Né de père résistant et de mère juive, il a vécu la 2e guerre mondiale comme « enfant caché », révélation qu'il a faite lors de son 70e anniversaire, le , dans un entretien au journal Le Soir[1].
À 11 ans, Pierre Mertens écrit déjà de petites pièces pour les fêtes scolaires. Avec le problème algérien, il s'éveille à la «conscience politique». Tandis qu'il étudie à l'Athénée d'Etterbeek, il entreprend une autobiographie en plusieurs tomes. Il se forme à l'Université libre de Bruxelles pour y étudier le droit.
Reconnu et engagé, Mertens amoureux des littératures, notamment allemande et française, a réfléchi sur la fonction sociale de l'écrivain. Pour lui, vie privée, fiction et Histoire paraissent indissociables. C'est ainsi qu'il accorde une place centrale à la mémoire : le romancier trouve la matière de son œuvre dans un passé personnel et historique. Lui-même est particulièrement marqué par les activités de ses parents (un père journaliste et mélomane, une mère biologiste et pianiste), par l'occupation allemande, l'exécution des Rosenberg ou encore la tragédie des mineurs de Marcinelle en 1956. Plus tard, l'observateur du droit international dénoncera le génocide au Biafra, la torture en Irlande et les prisons de Pinochet.

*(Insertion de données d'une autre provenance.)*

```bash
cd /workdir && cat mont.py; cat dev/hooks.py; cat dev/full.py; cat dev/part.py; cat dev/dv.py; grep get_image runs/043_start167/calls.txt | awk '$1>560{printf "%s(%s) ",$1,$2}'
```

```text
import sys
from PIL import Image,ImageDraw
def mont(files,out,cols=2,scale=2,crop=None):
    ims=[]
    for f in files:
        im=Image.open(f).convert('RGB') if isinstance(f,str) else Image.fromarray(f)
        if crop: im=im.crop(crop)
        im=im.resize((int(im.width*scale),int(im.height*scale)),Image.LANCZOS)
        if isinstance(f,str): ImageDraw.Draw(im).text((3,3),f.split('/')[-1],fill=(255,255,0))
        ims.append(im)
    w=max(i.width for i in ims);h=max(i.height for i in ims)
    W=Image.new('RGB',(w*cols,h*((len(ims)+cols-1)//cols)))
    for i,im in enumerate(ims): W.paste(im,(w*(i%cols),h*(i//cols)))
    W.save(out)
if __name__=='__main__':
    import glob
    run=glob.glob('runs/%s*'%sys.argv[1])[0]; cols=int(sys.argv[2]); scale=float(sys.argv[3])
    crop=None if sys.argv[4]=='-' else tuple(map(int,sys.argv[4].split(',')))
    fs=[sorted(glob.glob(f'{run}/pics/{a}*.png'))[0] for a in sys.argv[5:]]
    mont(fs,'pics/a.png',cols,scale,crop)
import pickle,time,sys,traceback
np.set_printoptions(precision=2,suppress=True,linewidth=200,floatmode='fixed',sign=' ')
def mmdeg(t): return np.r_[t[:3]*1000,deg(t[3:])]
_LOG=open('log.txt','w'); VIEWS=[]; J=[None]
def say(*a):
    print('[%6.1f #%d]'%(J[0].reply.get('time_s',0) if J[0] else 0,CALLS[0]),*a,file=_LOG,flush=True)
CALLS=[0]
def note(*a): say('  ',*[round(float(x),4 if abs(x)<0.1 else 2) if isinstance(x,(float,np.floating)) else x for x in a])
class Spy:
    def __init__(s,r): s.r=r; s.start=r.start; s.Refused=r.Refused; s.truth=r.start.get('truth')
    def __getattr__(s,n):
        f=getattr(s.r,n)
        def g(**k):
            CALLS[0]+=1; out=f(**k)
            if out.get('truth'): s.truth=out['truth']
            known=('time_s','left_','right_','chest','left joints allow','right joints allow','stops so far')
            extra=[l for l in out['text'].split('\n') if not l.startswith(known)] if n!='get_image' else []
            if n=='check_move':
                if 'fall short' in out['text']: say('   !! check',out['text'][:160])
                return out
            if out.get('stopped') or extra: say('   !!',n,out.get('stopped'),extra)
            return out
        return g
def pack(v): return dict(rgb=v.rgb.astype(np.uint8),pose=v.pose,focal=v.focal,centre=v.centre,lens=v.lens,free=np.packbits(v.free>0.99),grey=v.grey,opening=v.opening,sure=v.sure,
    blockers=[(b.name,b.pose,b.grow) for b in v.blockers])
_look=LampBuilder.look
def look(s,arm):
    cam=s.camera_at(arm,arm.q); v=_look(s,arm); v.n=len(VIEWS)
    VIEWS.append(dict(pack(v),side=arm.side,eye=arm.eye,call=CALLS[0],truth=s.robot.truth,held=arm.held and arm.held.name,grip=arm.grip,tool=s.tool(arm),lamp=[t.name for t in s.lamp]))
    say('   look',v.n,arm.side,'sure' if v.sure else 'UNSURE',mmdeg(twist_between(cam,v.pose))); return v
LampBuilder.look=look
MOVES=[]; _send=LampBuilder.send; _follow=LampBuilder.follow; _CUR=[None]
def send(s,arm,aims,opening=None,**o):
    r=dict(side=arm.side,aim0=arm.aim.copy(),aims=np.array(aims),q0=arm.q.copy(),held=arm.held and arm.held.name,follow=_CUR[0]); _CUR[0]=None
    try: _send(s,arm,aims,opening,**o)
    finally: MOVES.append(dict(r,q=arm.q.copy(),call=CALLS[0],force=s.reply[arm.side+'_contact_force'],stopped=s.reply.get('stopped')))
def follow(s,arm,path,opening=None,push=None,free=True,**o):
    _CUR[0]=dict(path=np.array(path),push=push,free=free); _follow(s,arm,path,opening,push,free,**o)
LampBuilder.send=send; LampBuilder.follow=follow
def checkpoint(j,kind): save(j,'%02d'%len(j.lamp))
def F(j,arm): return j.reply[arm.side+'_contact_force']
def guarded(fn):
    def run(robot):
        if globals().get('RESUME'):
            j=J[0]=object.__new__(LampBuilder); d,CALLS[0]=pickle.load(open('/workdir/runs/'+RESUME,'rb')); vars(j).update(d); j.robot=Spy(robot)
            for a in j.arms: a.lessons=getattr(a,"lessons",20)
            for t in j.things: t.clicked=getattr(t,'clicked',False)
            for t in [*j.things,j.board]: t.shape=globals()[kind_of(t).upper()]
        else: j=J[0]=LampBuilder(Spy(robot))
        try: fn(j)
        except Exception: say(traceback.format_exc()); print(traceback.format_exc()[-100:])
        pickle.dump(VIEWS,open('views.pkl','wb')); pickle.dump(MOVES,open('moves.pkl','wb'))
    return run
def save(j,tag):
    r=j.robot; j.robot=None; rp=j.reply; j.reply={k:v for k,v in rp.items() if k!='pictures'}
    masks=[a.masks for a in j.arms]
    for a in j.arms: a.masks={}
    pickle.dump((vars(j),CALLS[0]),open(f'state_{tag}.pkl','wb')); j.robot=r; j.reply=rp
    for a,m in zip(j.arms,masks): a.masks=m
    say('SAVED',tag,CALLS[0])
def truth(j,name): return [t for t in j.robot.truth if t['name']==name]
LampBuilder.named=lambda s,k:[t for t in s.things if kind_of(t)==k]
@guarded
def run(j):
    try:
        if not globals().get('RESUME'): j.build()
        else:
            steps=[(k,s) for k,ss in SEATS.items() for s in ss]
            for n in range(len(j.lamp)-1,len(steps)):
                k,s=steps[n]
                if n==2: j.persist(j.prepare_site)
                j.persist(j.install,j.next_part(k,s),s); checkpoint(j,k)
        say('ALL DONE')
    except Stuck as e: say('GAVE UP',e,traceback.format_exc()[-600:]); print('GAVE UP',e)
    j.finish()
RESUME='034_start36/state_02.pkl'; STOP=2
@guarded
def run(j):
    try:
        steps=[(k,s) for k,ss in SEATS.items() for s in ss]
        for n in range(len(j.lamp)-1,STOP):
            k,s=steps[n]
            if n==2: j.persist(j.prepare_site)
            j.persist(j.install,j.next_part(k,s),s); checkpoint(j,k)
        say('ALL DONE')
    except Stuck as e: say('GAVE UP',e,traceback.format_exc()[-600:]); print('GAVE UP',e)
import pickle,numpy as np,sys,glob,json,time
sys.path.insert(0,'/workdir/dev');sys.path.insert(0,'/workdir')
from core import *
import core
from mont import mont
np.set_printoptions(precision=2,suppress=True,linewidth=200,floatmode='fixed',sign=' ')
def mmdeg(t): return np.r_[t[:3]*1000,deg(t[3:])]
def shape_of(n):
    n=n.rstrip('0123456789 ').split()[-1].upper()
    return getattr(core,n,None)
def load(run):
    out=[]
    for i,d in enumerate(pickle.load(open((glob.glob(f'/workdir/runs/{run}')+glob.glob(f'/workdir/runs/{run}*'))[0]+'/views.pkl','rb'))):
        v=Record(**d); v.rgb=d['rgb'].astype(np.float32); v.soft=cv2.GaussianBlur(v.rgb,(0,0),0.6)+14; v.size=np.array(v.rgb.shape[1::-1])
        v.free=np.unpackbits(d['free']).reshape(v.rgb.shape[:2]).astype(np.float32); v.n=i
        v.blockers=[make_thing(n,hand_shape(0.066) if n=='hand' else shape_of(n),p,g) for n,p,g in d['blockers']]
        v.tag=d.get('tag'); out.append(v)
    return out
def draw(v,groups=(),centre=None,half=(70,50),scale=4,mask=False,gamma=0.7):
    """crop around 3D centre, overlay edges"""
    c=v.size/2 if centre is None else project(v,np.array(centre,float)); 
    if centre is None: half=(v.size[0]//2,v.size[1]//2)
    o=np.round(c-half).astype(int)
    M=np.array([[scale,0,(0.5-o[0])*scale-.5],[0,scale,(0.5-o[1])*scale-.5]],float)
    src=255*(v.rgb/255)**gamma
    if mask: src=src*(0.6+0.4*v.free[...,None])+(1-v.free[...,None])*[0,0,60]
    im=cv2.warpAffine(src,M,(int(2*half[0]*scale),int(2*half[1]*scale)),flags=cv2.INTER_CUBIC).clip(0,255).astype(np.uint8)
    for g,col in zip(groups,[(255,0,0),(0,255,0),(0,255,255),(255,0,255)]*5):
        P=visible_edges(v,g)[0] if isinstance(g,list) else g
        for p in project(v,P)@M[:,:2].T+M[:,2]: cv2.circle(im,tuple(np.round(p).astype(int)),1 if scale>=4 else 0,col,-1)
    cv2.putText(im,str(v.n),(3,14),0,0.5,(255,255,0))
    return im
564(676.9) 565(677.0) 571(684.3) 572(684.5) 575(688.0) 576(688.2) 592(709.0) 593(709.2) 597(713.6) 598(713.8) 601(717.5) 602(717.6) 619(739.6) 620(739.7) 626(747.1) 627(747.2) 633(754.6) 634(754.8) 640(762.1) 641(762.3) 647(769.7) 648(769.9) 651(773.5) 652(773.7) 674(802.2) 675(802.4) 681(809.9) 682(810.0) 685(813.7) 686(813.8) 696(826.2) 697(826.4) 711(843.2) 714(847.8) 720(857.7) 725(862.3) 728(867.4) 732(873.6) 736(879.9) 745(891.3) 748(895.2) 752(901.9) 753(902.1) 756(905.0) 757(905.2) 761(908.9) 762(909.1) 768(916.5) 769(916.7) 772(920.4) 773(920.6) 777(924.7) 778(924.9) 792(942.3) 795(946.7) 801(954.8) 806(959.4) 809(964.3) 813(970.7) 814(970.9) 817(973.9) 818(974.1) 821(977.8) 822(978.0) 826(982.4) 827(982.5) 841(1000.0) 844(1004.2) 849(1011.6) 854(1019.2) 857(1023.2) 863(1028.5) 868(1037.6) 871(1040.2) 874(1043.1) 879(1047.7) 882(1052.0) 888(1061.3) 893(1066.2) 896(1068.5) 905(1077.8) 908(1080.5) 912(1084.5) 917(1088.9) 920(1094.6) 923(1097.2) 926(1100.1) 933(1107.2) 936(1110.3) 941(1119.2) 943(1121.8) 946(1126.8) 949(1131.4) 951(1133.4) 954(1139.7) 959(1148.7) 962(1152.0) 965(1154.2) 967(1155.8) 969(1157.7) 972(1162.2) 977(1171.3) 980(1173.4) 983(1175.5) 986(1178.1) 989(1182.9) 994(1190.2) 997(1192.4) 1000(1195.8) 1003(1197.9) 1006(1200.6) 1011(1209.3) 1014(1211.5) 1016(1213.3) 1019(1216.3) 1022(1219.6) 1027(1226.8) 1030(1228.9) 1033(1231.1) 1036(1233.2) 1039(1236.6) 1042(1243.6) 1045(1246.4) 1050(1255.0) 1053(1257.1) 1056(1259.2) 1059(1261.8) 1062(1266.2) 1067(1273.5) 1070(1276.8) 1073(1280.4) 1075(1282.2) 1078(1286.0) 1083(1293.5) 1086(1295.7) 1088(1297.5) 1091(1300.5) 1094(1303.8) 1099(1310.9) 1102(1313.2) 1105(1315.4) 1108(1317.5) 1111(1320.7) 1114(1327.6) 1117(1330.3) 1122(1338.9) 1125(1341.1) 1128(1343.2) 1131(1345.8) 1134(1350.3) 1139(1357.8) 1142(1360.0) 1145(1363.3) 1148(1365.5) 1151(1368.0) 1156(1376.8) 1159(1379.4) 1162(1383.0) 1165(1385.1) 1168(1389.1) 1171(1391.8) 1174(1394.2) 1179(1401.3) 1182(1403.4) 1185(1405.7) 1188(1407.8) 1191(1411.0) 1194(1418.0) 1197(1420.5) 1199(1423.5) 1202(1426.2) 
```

Dans ses romans, on retrouve, d'une part, l'influence de la musique par les leitmotivs qui les traversent (la figure du tigre, par exemple). Il est aussi l'auteur d'un livret d'opéra, La Passion de Gilles (1982). D'autre part, ses voyages et sa formation universitaire lui permettent une ouverture à un univers plus large que son pays. Dans Les Bons offices (1974) et Terre d'asile (1978), par exemple, l'histoire belge est présentée sous le regard d'un étranger et prend un sens nouveau. Mertens voit d'ailleurs dans son pays une synthèse fascinante des problèmes européens.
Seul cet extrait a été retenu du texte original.